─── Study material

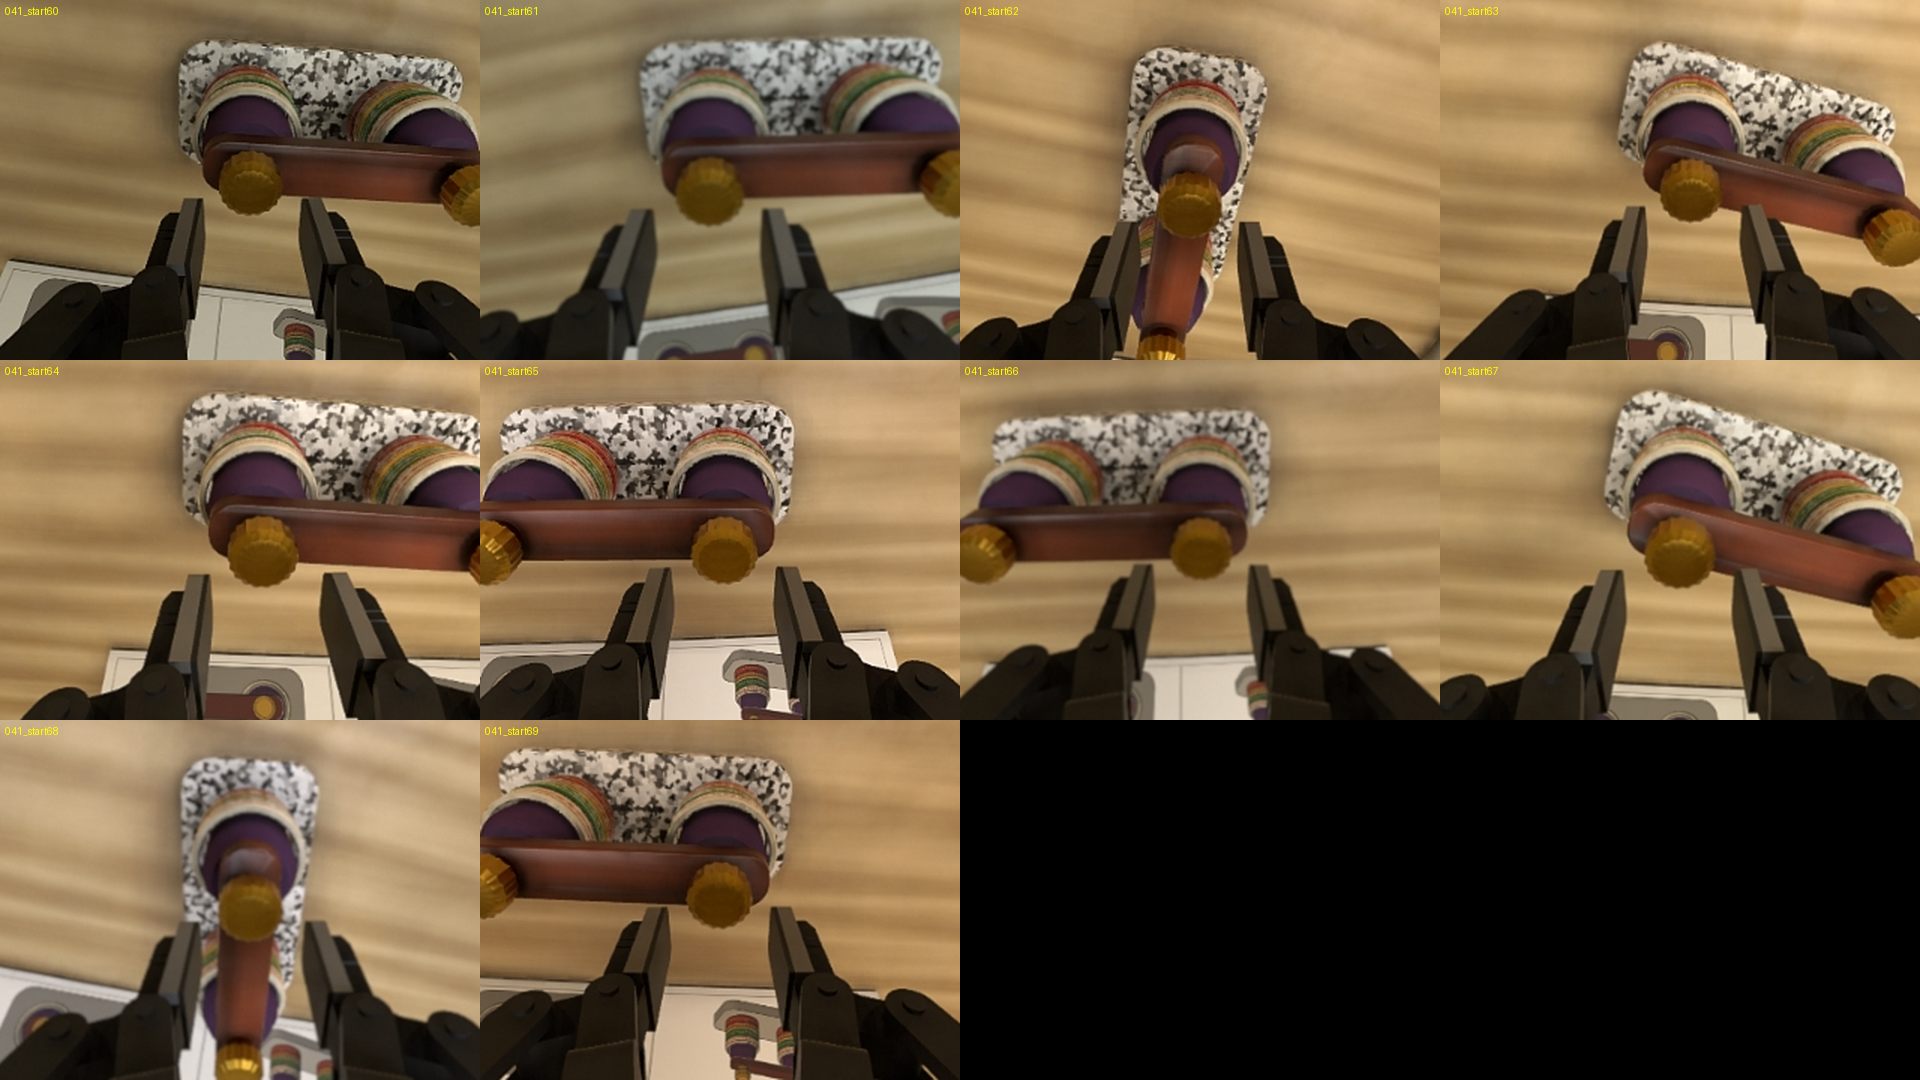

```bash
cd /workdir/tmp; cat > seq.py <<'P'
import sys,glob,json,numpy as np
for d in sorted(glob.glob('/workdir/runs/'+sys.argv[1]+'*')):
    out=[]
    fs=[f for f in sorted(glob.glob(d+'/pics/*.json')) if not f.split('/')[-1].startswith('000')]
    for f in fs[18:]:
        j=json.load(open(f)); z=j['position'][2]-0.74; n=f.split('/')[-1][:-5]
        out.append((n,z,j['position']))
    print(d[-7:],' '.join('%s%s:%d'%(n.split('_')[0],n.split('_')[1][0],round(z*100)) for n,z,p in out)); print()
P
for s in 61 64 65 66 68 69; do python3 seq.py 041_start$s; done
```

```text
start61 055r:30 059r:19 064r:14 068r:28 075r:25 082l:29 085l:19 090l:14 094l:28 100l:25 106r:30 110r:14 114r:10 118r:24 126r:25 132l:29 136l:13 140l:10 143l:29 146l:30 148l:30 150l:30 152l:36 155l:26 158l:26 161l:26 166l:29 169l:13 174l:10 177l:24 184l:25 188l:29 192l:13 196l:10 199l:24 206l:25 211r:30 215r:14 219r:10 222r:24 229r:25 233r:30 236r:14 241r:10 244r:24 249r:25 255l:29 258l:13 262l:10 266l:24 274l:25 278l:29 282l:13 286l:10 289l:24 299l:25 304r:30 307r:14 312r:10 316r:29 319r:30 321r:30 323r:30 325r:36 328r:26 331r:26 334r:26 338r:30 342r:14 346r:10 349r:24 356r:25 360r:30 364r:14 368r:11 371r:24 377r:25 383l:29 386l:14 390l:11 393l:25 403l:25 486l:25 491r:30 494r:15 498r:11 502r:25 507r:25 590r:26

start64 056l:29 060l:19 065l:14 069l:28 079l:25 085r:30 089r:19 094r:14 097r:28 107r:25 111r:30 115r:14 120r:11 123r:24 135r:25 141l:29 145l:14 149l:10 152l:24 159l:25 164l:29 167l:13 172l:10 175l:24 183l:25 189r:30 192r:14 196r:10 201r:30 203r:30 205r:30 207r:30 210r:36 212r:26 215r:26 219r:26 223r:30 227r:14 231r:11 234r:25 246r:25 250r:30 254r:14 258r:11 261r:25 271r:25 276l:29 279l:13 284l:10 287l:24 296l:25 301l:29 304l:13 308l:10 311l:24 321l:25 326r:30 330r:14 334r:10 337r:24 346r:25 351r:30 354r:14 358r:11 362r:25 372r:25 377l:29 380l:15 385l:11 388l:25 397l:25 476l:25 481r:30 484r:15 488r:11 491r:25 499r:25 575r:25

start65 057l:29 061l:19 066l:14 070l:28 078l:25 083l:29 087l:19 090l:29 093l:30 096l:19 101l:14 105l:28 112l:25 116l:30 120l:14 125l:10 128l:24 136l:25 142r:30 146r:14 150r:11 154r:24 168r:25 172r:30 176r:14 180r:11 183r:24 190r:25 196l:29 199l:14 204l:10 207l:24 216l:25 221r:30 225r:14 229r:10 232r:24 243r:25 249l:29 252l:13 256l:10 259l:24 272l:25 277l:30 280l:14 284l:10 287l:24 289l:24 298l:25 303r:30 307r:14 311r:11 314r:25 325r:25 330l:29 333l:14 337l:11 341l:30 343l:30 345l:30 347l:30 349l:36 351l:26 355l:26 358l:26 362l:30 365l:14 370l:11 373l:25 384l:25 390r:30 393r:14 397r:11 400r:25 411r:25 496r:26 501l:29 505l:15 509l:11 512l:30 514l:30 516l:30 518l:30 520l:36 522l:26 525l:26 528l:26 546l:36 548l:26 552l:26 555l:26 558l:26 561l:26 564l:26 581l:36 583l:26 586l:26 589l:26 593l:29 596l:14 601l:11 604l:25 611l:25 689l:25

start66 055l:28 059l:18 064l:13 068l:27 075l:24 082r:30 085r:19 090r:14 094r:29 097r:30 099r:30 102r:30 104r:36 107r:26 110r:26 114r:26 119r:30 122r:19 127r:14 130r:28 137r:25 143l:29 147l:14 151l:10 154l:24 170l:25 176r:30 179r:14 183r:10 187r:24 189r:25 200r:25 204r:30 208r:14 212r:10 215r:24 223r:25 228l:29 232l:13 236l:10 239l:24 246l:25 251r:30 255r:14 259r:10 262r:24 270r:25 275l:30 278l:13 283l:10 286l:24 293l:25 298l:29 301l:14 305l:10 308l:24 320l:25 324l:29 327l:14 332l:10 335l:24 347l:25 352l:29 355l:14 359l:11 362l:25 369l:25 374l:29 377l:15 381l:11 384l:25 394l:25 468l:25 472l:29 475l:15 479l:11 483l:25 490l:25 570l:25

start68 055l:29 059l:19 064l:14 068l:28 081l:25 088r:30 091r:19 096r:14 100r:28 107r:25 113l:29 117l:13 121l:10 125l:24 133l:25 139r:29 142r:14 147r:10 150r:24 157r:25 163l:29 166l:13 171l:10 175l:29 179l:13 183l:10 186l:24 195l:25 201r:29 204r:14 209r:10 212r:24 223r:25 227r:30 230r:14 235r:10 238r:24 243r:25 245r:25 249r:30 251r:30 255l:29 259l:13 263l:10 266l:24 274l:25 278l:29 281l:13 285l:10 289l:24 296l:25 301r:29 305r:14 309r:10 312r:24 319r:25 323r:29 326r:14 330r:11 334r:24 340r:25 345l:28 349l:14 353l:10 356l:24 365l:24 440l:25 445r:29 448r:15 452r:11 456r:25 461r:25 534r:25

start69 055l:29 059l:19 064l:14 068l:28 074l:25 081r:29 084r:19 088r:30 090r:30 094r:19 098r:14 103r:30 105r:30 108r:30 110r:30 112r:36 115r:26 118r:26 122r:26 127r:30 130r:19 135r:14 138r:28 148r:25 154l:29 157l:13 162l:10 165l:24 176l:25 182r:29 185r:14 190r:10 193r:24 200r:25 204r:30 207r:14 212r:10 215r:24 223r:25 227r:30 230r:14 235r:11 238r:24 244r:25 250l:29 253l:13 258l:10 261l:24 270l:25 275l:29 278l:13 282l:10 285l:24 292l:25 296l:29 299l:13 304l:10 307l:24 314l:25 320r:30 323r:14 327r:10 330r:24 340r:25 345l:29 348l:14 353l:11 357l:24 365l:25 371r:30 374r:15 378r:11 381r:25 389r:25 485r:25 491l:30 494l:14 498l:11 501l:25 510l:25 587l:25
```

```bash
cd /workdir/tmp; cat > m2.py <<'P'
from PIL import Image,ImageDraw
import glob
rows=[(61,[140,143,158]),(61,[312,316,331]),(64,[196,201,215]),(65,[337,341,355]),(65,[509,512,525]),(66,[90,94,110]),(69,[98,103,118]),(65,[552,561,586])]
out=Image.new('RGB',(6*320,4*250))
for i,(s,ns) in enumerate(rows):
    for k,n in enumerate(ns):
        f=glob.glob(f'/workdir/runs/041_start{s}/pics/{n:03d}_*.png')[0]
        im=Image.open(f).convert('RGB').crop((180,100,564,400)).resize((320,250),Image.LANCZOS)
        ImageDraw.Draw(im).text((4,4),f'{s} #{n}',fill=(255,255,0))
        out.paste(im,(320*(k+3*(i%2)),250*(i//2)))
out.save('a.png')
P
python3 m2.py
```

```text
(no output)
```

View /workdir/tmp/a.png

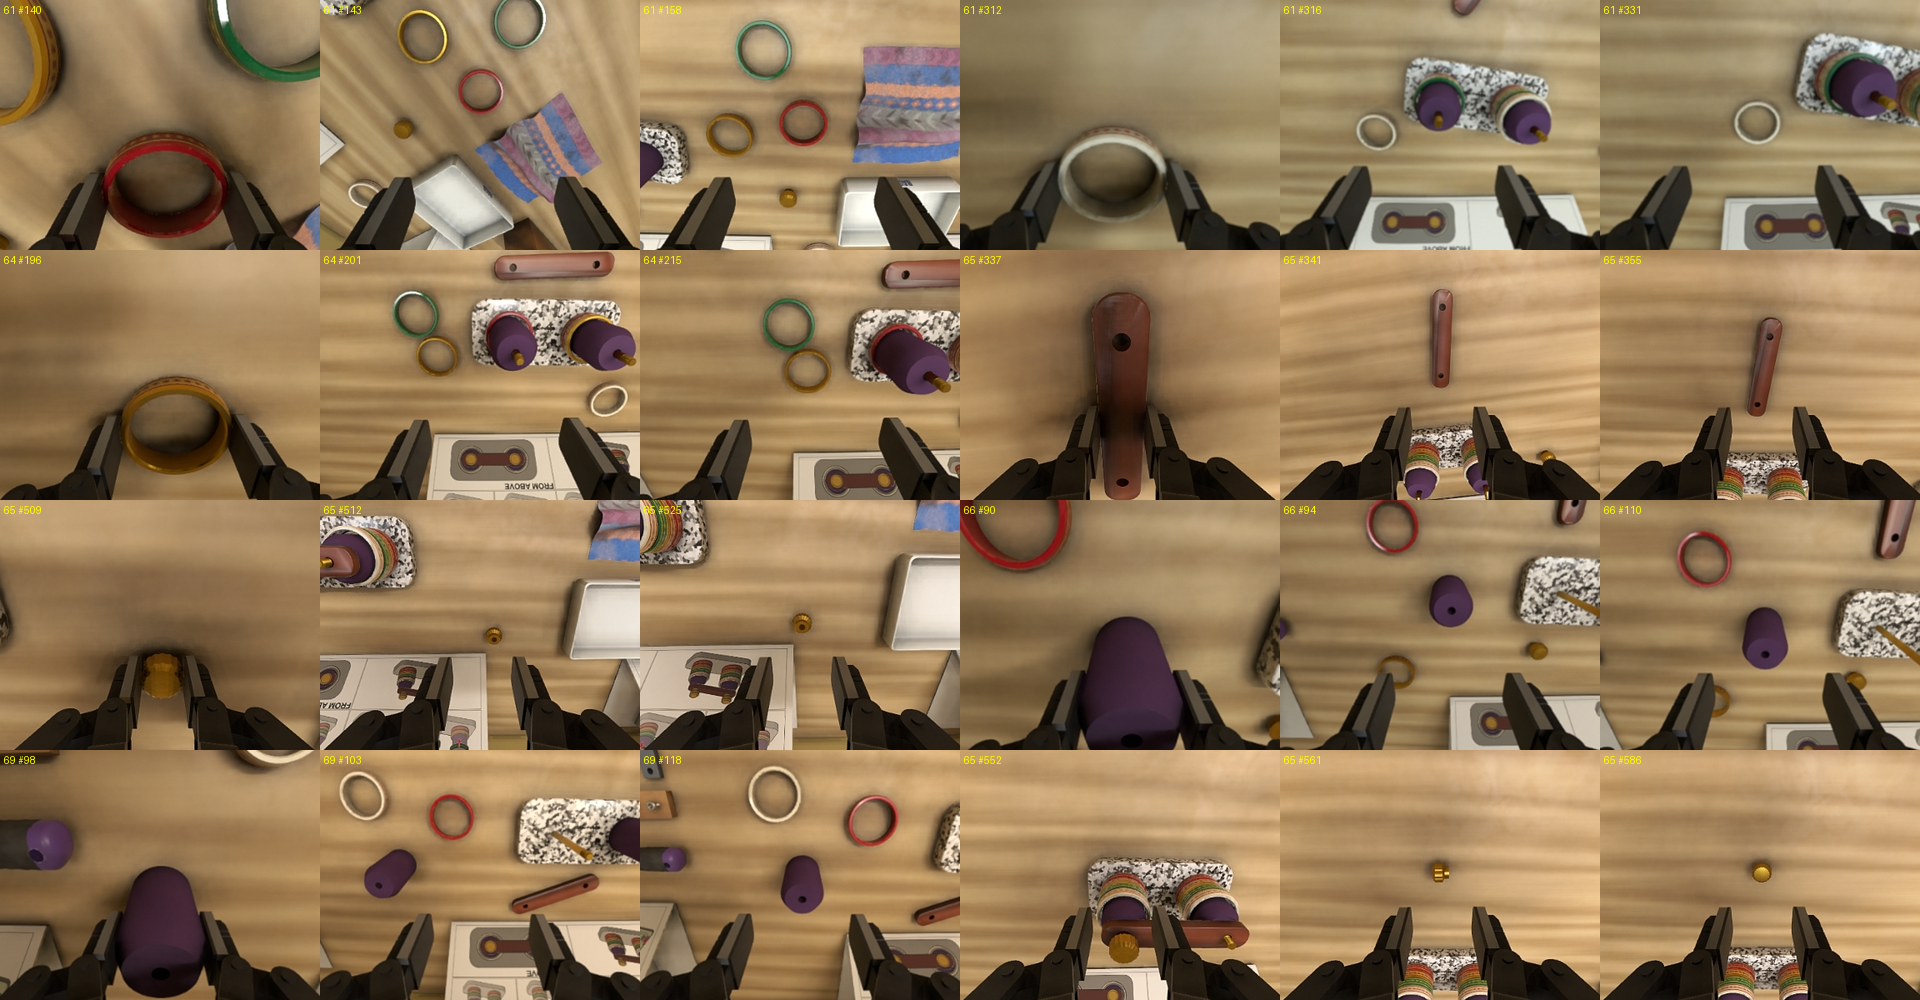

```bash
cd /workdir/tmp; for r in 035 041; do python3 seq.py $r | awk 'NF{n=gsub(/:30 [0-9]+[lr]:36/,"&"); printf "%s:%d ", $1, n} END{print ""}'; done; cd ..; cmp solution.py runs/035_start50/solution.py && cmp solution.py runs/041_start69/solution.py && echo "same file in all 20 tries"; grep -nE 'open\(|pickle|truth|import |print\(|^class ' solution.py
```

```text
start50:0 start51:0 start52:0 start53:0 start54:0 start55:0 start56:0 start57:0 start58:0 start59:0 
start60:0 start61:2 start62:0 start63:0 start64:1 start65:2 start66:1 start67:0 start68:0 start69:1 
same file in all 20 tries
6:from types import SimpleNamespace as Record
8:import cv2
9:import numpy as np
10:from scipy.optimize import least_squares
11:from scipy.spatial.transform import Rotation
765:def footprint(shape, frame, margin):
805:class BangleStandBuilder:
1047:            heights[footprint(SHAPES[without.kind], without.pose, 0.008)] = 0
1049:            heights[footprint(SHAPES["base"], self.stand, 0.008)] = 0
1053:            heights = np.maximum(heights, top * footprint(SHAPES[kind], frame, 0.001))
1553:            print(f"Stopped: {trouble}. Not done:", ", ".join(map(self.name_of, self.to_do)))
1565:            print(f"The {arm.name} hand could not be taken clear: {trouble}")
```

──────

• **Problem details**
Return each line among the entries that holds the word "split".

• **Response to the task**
    fs=[f for f in sorted(glob.glob(d+'/pics/*.json')) if not f.split('/')[-1].startswith('000')]
        j=json.load(open(f)); z=j['position'][2]-0.74; n=f.split('/')[-1][:-5]
    print(d[-7:],' '.join('%s%s:%d'%(n.split('_')[0],n.split('_')[1][0],round(z*100)) for n,z,p in out)); print()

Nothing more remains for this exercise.